Opinions mixed on tuition for undocumented students

By By Rochelle McConkie

By Rochelle McConkie

As the divisive undocumented student tuition debate rages on at the State Capitol, the U campus reflects the state’s broad range of opinions about the issue.

“I want them to go to school,” said Beth Allen, a junior English major. “But if they’re living here and getting in-state tuition, they should earn their way.”

Like many U students, Allen said she has mixed feelings as to whether undocumented students should continue to receive an in-state tuition discount at state colleges and universities, an issue the Utah State Legislature will discuss before the session ends next week. Last week the House of Representatives passed House Bill 241, which would repeal in-state tuition for undocumented immigrants. The bill is now scheduled for debate in the Senate.

Allen’s uncertainties mirror the feelings of many Utahns, according to a recent Dan Jones & Associates poll conducted for the Deseret Morning News and KSL-TV. The poll reported that Utahns are split on the issue, with 41 percent of residents supporting the current law and 51 percent in favor of the repeal, down from 63 percent who supported it last month.

Matt Burbank, a U political science professor, said the issue represents a broader political debate on the nature of illegal immigration in the United States.

Burbank said the bill has a chance of passing in the Senate because past bill sponsors have been lobbying strongly for the bill.

“There are plausible arguments on both sides,” he said.

On one hand, Burbank said it is easy for opponents of undocumented students receiving in-state tuition to argue that the government shouldn’t provide benefits for illegal actions. At the same time people can question why these students should be asked to pay out-of-state tuition when they are clearly Utah residents, regardless of their parents’ immigration status, he said.

“It’s one of those circumstances when it’s hard to know which (side) ought to take precedence,” Burbank said.

For many students, the issue comes down to money.

Jacob Arry, a sophomore in mass communication, said undocumented students shouldn’t be allowed the discount because they don’t pay taxes.

“I’m paying out-of-state tuition, and I’m a U.S. citizen,” Arry said. “If there are rules, you should follow them.”

Benjamin Holdaway, a senior in political science, used a monetary argument to speak in opposition to the bill. Holdaway said the average income for undocumented individuals in Utah is $15,000 a year.

“If you charge them out-of-state tuition, that’s their family’s entire income,” Holdaway said. “And their children won’t be able to earn more than $15,000 a year.”

Holdaway said the children of undocumented immigrants have a good chance of naturalization and that allowing them to get a college education would create opportunities and help them progress toward jobs.

Suneil Bhambri, a sophomore in business, said the bill would have no benefit.
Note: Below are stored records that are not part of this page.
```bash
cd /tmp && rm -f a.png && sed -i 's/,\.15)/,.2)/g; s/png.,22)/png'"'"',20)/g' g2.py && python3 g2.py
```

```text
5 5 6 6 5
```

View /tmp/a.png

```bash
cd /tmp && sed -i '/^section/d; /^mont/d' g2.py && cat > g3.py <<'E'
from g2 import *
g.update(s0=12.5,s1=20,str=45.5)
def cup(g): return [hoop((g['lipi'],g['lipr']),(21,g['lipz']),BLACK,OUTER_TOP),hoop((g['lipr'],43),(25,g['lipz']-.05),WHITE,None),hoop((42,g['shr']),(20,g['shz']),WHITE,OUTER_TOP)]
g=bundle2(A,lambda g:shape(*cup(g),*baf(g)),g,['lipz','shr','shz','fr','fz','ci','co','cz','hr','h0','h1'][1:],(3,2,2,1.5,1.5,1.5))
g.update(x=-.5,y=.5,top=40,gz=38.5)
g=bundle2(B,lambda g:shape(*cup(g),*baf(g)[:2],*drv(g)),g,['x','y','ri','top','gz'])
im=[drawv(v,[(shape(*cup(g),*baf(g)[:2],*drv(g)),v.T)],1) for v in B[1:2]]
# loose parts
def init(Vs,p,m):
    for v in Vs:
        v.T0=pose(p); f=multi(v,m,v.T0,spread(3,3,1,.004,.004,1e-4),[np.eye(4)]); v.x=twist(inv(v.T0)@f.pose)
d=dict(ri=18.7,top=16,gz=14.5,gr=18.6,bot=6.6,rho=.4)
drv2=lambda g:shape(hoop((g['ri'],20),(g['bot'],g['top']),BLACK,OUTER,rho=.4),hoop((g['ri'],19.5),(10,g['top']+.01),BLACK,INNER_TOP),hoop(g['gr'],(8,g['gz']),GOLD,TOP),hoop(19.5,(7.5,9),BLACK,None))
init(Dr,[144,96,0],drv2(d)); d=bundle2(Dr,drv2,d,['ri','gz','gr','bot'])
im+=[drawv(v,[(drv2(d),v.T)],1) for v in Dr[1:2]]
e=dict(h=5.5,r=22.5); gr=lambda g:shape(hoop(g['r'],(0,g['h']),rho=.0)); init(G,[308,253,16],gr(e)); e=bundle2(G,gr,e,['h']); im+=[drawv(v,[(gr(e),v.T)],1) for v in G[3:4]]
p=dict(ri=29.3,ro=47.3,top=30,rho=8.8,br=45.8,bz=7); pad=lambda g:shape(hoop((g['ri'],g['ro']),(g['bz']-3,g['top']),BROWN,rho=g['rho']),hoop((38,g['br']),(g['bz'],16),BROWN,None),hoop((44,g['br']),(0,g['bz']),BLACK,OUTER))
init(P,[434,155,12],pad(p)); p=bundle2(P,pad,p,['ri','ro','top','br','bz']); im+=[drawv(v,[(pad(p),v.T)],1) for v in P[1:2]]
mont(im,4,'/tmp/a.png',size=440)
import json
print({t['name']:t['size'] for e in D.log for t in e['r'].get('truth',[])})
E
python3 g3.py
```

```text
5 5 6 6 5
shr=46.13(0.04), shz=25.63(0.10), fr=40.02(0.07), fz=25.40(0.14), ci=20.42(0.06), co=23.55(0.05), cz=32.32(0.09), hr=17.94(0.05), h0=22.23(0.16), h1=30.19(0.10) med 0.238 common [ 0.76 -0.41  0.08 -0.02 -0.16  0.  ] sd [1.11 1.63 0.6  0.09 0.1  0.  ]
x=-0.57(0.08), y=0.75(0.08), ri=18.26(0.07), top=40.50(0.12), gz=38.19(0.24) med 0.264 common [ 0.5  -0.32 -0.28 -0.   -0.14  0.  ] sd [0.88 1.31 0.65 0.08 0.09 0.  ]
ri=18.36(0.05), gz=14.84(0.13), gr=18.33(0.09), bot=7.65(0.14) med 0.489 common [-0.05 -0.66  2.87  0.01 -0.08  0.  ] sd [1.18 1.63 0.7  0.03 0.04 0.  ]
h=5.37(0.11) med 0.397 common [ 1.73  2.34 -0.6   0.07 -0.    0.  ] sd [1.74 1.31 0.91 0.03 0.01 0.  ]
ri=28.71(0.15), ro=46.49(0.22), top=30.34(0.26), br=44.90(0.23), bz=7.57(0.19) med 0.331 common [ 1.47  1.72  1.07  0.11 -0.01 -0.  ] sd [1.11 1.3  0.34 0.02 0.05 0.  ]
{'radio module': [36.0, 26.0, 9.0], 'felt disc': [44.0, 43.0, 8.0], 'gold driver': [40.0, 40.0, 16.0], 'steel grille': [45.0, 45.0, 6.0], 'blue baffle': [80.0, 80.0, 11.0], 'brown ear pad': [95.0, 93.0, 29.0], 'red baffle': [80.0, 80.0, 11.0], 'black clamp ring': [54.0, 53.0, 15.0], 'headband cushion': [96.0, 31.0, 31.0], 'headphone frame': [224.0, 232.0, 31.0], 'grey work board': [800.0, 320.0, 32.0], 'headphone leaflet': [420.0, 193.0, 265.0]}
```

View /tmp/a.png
“If groups want to be educated and they’re working for it, why shouldn’t society help them out?” he said.

A number of U students have protested against the slew of anti-illegal immigration bills going through the Legislature, by participating in candlelight vigils and speaking out at the Capitol.

Burbank said the bill would likely have no discernible affect on the number of people illegally present in the United States, nor would it cause them to change their immigration status.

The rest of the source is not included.